Trap 5: How memory gets managed in C#?

Answer: There are 2 types of memories. Heap and Stack. Value types get stored on stack and reference types get stored on heap.

Right!

Trick question: In the below code, where would _orderId and _order get stored in the memory?

public class A 
{
  public int _orderId = 0;
  public Order _order = new Order();
}

Often the candidates tell that _orderId will get stored on stack coz its a value type and _order will get stored on heap coz its a reference type.

But its wrong! Both will get stored on heap. Even if _orderId is a value type but it is within a reference type which is a class. And as long as the class is alive, its class level members will be alive too.

 

Question 1: If a class has three constructors — static, protected and public, what will be the order of execution for these constructors?

This is a trick question. Candidates often tell me that its static, then protected and then public will get executed. However, that is wrong. A class cannot have protected and public constructors at same time. You can have a static constructor and public or protected or internal constructor but not both.

Question 2 : Follow the below code snippet

Tell me the order in which constructors will get executed for below code snippet:

Student student = new Student();
Teacher teacher = new Student();
Teacher teacher = new Teacher();

Let me know your answer in comments :)

Question 3 : What is the difference between overriding and shadowing a method?

Overriding can only be done if the base class method has been marked as virtual, matches the same return type, parameter(s) and order of parameter(s).

However, shadowing can be done on any method with same name in base class. It does not require virtual keyword to override it.

Good so far?

Now tell me if below code snipped is valid and if it is then where would you use it?

Question 4: What’s the difference between signed and unsigned integers? Where would you use which one?

Question 5: What’s the difference between Abstraction and Encapsulation?

Answer: This is the most basic question and I have hardly seen any candidate explaining this clearly to me.

Abstraction is a principle used in every day modern life as well as in coding too. Anytime, we want to hide the complexities of a task, we are abstracting it. A car’s engine is hidden under its bonnet. Its Abstraction!

You method GetDataFromTheServerInAntartica() is making a call to the server in Antartcia to get the data is an abstraction! Why? because its hiding the complexity of making a call to server, waiting for data, extracting the data and finally send to the user.

Now when it comes to define Encapsulation, often I hear from candidates is — It’s used for data hiding.

Wait a minute! Hiding again? Wasn’t that the same in Abstraction?

And the explanation topples. Encapsulation is the principle of creating logical boundaries around your code so that no new developer calls (by using new keyword) and manipulates the data he is not supposed to. And how do we do it?
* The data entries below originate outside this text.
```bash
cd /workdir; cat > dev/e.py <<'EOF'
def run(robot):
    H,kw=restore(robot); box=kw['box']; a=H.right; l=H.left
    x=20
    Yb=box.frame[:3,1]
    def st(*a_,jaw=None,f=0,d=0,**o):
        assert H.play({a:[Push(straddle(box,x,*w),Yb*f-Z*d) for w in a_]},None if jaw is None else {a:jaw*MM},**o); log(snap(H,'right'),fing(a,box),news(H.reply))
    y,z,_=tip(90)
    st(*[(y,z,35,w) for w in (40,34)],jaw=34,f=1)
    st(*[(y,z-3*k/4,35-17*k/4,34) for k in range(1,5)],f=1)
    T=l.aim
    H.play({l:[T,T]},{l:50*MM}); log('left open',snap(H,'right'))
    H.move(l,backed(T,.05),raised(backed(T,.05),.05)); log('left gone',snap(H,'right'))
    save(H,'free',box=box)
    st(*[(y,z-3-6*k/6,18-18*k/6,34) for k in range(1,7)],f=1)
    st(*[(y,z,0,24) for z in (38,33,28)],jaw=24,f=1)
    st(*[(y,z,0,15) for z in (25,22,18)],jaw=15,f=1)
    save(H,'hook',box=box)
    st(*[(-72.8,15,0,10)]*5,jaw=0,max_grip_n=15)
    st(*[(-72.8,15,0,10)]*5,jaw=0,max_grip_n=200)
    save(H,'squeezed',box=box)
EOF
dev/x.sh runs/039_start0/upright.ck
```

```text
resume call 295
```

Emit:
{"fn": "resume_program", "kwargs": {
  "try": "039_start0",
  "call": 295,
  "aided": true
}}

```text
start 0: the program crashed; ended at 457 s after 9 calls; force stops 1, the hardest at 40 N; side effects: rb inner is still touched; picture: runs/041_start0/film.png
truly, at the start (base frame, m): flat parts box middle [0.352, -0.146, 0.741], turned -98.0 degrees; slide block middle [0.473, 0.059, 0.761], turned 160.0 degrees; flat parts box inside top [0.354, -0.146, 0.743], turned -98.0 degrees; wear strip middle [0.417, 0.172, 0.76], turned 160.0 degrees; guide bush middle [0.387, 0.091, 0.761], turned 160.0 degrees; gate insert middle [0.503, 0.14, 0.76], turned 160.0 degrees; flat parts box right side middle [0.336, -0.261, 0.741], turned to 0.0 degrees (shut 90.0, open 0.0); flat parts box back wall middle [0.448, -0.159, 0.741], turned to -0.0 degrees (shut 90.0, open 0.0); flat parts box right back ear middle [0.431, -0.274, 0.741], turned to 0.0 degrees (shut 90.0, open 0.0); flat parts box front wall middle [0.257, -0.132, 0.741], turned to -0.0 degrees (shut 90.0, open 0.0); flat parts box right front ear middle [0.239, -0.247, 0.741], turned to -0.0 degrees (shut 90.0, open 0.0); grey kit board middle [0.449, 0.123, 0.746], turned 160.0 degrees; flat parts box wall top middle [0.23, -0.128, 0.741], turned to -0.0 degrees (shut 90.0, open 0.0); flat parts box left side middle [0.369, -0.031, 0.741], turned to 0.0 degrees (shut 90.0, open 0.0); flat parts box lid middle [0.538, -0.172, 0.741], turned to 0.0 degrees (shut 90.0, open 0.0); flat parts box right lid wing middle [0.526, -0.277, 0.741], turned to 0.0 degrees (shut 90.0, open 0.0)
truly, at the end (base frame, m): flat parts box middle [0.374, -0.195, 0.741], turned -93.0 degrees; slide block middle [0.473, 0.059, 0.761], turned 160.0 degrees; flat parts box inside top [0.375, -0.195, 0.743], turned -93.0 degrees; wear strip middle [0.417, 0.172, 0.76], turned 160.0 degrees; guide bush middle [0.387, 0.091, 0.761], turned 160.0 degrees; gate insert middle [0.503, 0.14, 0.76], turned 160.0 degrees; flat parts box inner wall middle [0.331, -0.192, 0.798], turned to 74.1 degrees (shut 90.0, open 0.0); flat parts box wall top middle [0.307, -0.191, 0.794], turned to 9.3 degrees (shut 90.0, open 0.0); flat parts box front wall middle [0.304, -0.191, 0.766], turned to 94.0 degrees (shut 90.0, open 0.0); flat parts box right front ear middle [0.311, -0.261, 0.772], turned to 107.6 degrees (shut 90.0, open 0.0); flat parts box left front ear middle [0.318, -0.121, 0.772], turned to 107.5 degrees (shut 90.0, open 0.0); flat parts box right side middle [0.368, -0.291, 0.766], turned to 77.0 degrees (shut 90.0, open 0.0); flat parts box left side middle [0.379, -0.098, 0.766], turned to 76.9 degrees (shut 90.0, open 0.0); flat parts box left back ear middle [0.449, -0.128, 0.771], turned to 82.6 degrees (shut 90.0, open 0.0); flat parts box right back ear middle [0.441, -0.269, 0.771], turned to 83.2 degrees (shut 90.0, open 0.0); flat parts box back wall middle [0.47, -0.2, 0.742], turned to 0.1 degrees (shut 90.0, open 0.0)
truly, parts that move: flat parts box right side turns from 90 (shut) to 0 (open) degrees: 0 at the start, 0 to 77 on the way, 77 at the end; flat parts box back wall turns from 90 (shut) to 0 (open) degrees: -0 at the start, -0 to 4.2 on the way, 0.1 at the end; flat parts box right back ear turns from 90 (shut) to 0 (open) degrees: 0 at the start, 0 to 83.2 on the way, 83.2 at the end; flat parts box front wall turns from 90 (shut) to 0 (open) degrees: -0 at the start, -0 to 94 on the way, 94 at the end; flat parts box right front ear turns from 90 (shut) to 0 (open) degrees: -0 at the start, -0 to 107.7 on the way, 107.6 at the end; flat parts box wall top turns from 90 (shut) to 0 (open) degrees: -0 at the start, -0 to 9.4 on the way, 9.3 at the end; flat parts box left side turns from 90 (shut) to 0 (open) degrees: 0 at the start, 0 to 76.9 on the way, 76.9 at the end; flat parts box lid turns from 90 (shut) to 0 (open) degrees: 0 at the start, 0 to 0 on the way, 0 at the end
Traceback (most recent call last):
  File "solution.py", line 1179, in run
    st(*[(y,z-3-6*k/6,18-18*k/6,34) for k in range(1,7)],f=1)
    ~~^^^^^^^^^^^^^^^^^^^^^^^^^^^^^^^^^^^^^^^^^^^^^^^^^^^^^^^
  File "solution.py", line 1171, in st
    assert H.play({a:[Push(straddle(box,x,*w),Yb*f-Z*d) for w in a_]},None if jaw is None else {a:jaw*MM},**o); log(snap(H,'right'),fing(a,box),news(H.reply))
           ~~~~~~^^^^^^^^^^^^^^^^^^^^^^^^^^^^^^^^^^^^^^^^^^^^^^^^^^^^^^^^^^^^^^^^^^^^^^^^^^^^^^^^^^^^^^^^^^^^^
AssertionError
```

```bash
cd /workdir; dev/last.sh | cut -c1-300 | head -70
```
By using proper access modifiers!

Here you are hiding again but its not same as abstraction.

Question 5 : Why do we need Encapsulation at all? What if I declare all the methods and classes as public in my very small application? What is the problem with that?

Answer: This one too is difficult to answer if you have not understood the concept of Encapsulation.

Often candidates say — Its a bad practice. Yes, but why?

Going back to the previous answer, we have Encapsulation so that no developer can call or manipulate the data of a class he is not supposed to. Right?

Fair! But why? What if he does?

Then that would screw the state of the application. Imagine a user’s data is getting saved into another user’s state. How chaotic would that be!

So in short, we are trying to save/manage the state of the application by using proper Encapsulation!